Il principe felice è uno dei più famosi racconti di Oscar Wilde, contenuto nella raccolta omonima scritta nel 1888. Racconta di una statua ricoperta di materiali preziosi che, su consiglio di una rondine e dinnanzi alla povertà della città in cui si trova, si spoglia dei suoi averi per darli ai poveri. Venuto l’inverno, lui e la rondine, debilitati dal freddo, muoiono. Quando il sindaco della città lo nota, cerca di buttare via il povero uccellino e di fondere la statua del principe, senza riuscirci. Al finale di questa ‘operetta morale’, un angelo scende sulla terra e porta in paradiso il cuore del piombo del principe e l’uccellino.
The Happy Prince, presentato al Lucca Film Festival e Europa Cinema 2018 alla presenza del suo attore e regista Rupert Everett, racconta di quando Oscar Wilde fu spogliato dei suoi averi, dopo essere stato messo in galera in Inghilterra (per “gross public indecency”, come veniva chiamata l’omosessualità), per poi fuggire, da esiliato, prima a Napoli e a Parigi. Il suo compagno di avventura, piuttosto che una rondine, fu Alfred “Bosie” Douglas (interpretato da Colin Morgan), l’uomo a cui qualche anno prima Wilde aveva scritto il De profundis dal carcere. Anziché essere abbandonato dagli altri, lo scrittore irlandese fu aiutato (o almeno ci provarono) dagli amici come Reggie Turner ( Colin Firth) e dalla ex-moglie Constance (Emily Watson).
L’INVESTIMENTO ARTISTICO DI RUPERT EVERETT
Regista, sceneggiatore e protagonista del film, Rupert Everett ha messo in quest’opera tutto quello che poteva. È chiaramente l’opera della vita, quella senza la quale la sua carriera non sarebbe stata completa. Non tanto per la qualità, quanto per l’amore infinito che egli ha riposto nella realizzazione, ingrassando e imbruttendosi, modificando l’accento per essere il più fedele possibile ad Oscar Wilde. Tuttavia, il dibattito rimane sempre aperto: nel genere del biopic, quanto distacco serve, da parte del regista, verso il soggetto raccontato?
L’impressione è che Everett non abbia mai completamente il controllo. Wilde, fortunatamente, non viene raccontato come una vittima in senso assoluto o semplicemente come un omosessuale in tempi sfortunati: al contrario. Viene proposto come un uomo che ha sofferto, ingiustamente, e ora sta facendo soffrire altri, ingiustamente. Si approfitta, cosi come fa Bosie, della ex-moglie, la quale manda a lui denaro poiché ancora affezionata. Caccia alcuni ammiratori che lo riconoscono, litiga con gli amici e infine si ubriaca preferendo il vino ad un pasto caldo.

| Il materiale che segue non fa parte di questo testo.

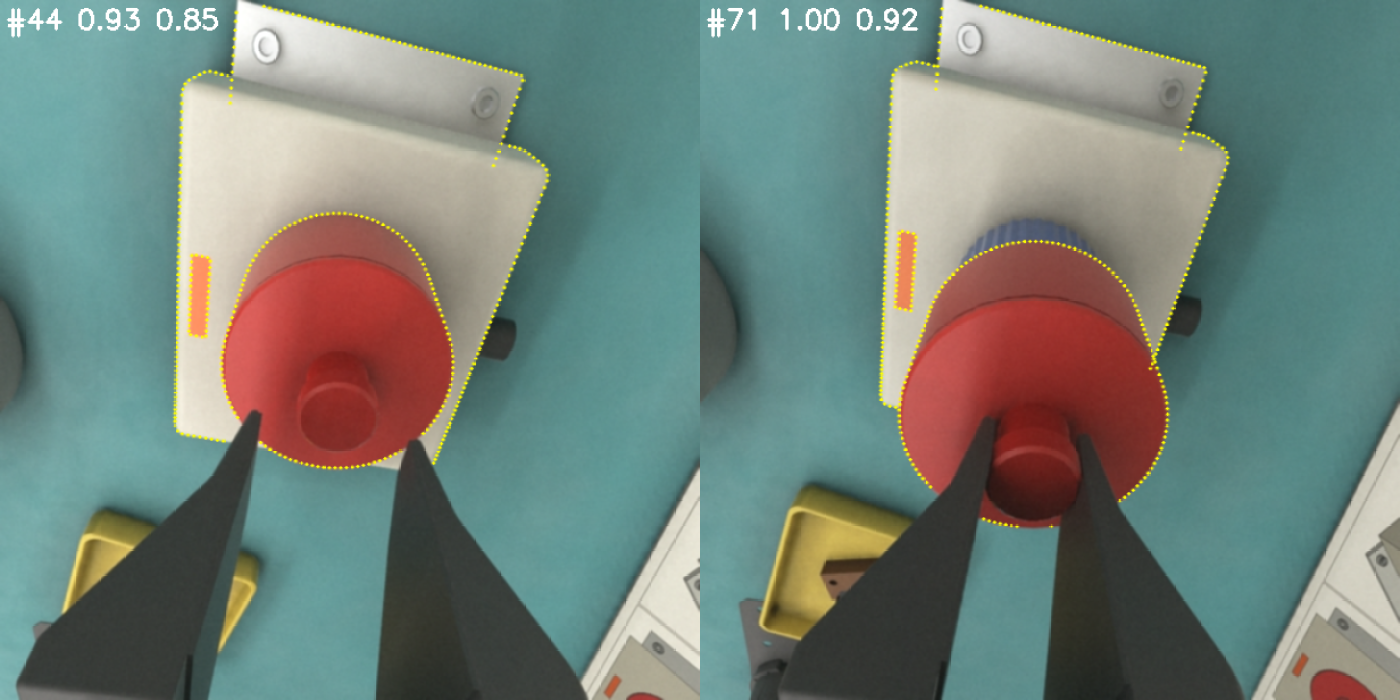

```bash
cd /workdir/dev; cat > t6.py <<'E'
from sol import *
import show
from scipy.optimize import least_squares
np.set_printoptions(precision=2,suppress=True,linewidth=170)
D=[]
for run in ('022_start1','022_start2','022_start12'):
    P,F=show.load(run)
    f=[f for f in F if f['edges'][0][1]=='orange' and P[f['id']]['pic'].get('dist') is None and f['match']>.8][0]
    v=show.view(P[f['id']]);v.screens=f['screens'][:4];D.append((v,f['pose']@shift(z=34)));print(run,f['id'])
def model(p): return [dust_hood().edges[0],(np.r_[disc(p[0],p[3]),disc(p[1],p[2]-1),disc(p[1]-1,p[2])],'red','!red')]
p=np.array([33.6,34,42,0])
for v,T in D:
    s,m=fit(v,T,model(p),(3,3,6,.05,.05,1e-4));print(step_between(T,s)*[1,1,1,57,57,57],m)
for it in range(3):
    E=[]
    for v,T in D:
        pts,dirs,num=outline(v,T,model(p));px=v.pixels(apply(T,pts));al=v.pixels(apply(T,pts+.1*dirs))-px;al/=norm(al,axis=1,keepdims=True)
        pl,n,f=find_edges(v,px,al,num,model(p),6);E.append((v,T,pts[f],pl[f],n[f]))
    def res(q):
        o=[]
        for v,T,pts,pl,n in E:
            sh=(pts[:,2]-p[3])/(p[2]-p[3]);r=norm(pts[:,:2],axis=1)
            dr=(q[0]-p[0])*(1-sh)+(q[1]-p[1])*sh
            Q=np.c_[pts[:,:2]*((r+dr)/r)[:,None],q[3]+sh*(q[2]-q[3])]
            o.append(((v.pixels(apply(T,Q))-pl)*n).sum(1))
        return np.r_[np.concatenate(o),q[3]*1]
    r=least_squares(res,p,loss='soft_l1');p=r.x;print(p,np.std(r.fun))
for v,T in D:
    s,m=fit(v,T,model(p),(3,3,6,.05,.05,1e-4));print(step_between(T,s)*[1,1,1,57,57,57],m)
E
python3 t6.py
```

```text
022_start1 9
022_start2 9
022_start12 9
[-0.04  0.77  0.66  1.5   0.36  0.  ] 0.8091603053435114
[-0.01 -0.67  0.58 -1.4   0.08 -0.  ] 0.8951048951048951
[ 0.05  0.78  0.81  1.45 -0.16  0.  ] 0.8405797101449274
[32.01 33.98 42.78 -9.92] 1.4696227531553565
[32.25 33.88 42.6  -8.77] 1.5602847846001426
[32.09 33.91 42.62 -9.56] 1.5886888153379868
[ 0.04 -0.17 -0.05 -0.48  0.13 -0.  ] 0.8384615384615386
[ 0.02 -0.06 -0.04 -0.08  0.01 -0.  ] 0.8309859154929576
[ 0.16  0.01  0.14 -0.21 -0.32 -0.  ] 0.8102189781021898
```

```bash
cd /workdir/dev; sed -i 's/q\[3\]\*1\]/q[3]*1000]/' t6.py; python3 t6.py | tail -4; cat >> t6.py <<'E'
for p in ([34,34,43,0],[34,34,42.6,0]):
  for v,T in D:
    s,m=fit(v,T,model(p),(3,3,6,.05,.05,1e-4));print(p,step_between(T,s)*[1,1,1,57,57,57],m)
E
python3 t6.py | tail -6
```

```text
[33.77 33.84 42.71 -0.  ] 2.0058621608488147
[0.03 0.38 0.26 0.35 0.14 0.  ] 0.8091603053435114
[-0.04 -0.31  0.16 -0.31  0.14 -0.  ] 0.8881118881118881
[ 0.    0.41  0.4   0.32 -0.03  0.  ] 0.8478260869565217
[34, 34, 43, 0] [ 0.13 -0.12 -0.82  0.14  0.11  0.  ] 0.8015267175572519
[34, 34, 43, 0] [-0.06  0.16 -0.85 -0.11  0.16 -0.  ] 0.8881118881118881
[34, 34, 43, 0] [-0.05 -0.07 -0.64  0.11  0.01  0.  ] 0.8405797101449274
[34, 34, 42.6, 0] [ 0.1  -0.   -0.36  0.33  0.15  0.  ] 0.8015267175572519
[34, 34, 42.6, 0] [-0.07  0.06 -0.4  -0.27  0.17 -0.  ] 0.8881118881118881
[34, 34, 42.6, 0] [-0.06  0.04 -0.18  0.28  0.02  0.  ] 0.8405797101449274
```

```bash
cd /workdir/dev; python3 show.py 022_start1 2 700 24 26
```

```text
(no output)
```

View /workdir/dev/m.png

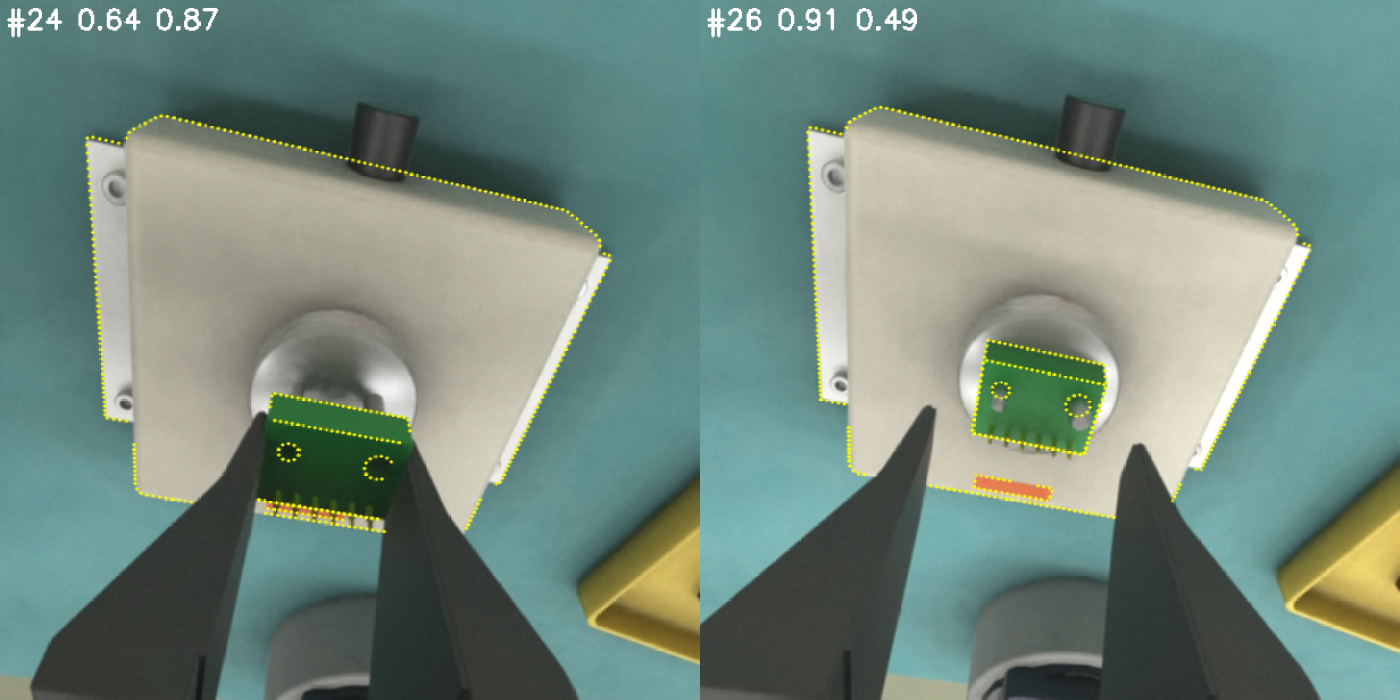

Wilde piange, gode, ride, si diverte e si annoia. Tutto succede in The happy prince senza che nulla sia evidenziato o messo in luce. Per quanto riguarda gli aspetti tecnici, ogni cosa è mirabilmente realizzata: costumi, montaggio, scenografia o colonna sonora.
Il film di Everett è dunque un’opera d’amore e di ammirazione verso lo scrittore che gli ha cambiato la vita, imprecisa e talvolta confusa nella regia, quanto appassionata nella recitazione. Probabilmente serviva un regista che potesse lavorare in modo più distaccato, in grado di seguire e di articolare meglio la struttura narrativa del film. Tuttavia, avrebbe fatto perdere un po’ di “magia” a The happy prince: questo film è tutto, in ogni parte, di Rupert Everett.
The Happy Prince è in sala dal 12 aprile con Vision Distribution.